El ministro Bernardo de Irigoyen era uno de los abogados más
prestigiosos de Buenos Aires y un funcionario ponderado y prudente. Su
personalidad le permitió ser canciller de los gobiernos de Avellaneda y Roca,
desempeñar las carteras de Interior y Hacienda, otros importantes cargos y ser
una figura “presidenciable” durante largo período. Las argumentaciones
Jurídicas expuestas en este caso dieron origen a una posición sostenida casi
unánimemente por los juristas argentinos: Zeballos, Margarita Argúas, Lazcano,
Saavedra Lamas (como delegado argentino a la conferencia de jurisconsultos de
Río de Janeiro, 1927), Romero del Prado, Ennis, y otros más han defendido su
tesis. En 1888, representando a la Argentina —juntamente con el doctor Roque
Sáenz Peña— en el Congreso Interamericano de Derecho Internacional Privado
reunido en Montevideo, al sostener el principio del domicilio, el propio doctor
Manuel Quintana habría de admitir esa posición.
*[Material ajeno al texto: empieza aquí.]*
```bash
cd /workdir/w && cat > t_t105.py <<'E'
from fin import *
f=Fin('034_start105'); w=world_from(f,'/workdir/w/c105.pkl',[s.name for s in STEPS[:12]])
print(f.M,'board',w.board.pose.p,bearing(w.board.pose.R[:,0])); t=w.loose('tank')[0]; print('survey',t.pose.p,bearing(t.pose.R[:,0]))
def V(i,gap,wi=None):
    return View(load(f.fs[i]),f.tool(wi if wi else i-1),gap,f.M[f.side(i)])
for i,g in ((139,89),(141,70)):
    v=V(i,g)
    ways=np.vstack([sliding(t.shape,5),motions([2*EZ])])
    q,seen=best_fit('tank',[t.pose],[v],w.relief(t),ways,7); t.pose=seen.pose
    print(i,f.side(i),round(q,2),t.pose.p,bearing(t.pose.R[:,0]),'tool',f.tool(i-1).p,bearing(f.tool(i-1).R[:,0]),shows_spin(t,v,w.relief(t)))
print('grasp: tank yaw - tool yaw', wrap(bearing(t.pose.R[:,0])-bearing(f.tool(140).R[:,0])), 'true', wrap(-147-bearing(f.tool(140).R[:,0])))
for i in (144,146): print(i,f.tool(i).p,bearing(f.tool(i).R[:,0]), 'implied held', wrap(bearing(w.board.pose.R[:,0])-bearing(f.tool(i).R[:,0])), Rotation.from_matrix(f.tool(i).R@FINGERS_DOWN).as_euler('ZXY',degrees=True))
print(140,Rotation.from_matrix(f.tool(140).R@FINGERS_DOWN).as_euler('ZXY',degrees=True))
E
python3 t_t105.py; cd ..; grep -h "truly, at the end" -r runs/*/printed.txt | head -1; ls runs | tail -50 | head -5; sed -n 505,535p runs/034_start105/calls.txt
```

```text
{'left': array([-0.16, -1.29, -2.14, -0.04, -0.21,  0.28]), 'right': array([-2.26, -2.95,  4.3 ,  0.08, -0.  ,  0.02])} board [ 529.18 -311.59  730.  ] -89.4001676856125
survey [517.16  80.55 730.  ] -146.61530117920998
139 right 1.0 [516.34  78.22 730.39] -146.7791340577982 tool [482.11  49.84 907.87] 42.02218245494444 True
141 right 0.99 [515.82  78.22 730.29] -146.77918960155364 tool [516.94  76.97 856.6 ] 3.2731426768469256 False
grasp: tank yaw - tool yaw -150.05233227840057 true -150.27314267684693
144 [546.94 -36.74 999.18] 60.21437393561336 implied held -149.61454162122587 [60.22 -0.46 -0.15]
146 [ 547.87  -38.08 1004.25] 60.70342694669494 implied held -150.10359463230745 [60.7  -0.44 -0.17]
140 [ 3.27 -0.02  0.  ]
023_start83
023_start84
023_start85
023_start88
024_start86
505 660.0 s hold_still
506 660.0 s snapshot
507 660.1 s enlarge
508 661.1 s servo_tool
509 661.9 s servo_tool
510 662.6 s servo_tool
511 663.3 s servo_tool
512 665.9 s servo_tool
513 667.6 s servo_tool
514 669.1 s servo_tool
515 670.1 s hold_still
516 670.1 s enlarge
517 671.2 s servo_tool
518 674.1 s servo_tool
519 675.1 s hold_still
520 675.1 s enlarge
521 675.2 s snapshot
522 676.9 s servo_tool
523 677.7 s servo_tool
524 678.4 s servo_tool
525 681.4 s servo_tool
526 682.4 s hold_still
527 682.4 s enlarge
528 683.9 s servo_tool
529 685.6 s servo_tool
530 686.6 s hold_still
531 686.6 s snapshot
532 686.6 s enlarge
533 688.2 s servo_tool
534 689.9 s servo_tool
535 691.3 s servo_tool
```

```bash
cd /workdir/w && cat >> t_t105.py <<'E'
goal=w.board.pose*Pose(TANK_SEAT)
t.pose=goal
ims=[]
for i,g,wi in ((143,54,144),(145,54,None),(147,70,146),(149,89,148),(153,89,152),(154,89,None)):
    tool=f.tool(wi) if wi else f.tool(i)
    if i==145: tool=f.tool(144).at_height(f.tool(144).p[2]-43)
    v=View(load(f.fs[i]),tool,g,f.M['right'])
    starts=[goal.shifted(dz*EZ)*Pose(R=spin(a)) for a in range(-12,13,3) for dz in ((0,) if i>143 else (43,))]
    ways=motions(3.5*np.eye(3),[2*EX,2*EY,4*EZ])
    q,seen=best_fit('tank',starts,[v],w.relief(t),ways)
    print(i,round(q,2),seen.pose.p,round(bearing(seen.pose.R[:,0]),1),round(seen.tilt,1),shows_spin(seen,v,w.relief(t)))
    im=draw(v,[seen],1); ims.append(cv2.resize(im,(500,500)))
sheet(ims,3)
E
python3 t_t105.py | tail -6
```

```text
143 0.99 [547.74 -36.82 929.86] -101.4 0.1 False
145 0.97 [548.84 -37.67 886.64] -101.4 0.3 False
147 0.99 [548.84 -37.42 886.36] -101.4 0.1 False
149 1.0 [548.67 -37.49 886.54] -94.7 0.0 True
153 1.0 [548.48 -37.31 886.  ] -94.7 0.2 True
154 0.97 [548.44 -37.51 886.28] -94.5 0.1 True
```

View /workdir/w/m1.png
Estanislao Zeballos, al comentar el “Manual de Derecho Internacional
Privado” de André Weiss, decía en su glosa que dentro de los sistemas iusprivatistas
que -como el nuestro-adoptan el sistema del domicilio (lex domicilii), “no es admitida la división de las
sociedades comerciales en nacionales y extranjeras. No admiten dichas
legislaciones que las sociedades comerciales tengan nacionalidad. Su radicación
en una soberanía dada que determina la jurisdicción y la ley a que están
sometidas, depende de su domicilio general o especial. Por eso, en nuestro
Derecho solamente hablamos de sociedades comerciales locales o constituidas en
pais extranjero. El sistema de Derecho Internacional Privado sostenido por la
Escuela Argentina elimina de sus soluciones todo elemento político, para
buscarlas en el terreno exclusivamente científico”.
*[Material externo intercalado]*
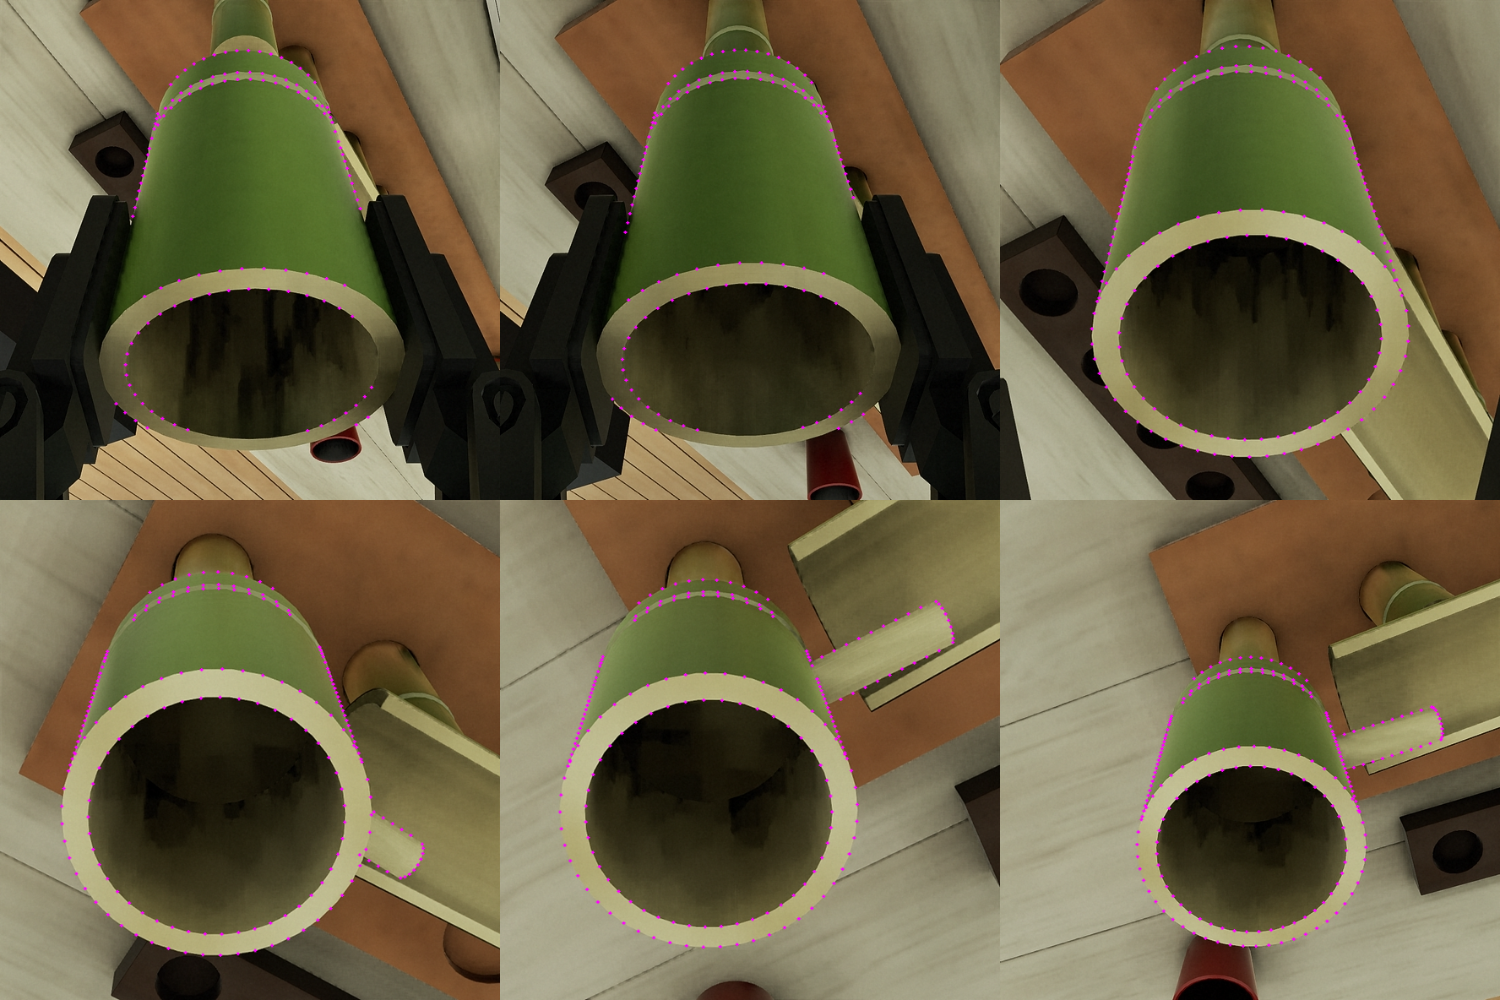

La posición doctrinal argentina habría de ser adoptada
finalmente por el Tratado de Montevideo sobre Derecho Civil y Comercial,
entendiéndose que atribuir nacionalidad a las sociedades implicaría —según el
criterio del delegado peruano, doctor Bustamante y Rivero— “el peligro de someter a las leyes de los países en que medra el gran
capitalismo los actos de las entidades o compañías que, teniendo en ellos una
sede directiva simplemente formal o estática, desenvuelven en realidad sus
actividades en el medio social, cultural o económico de otro u otros países
menos evolucionados. Si en el orden civil —agregaba— este criterio entraña
riesgos, pues anula la posibilidad de que cada Estado supervigile por sí las
orientaciones y los actos que dentro de su territorio desenvuelven, en materia
de fundaciones, de instrucción, de beneficencia o de agricultura, las entidades
o asociaciones cuya sede directiva radica en el extranjero, en el orden
comercial su peligrosidad es mayor aún, pues abre la puerta a la penetración
económica incontrolada de los grandes países manufactureros y del capitalismo
imperialista, en los países pequeños productores de materias primas y
consumidores de manufactura importada”.
En rigor de verdad, el Derecho Internacional Privado -aun
cuando respete principios fundamentales de Derecho natural, como entidades
permanentes— evoluciona paralelamente a los cambios políticos, económicos y
técnicos evidenciados en los pueblos; los principios particulares que puedan
discutir las naciones son meras adecuaciones, condicionadas a su interés, de
aquellos principios del Derecho natural y —como tales— son circunstanciales y
mutables. Asi como las doctrinas del ius sanguini y del ius soli dirimen la
nacionalidad de los individuos de conformidad al interés nacional de los países
que las sustentan, también en el campo del Derecho Internacional Privado se
observa que el advenimiento de naciones unificadas en la Europa continental
produjo el nacimiento del “sistema de la nacionalidad”, como superación del
“sistema territorial”, que en esos países tuvo vigencia durante la era feudal.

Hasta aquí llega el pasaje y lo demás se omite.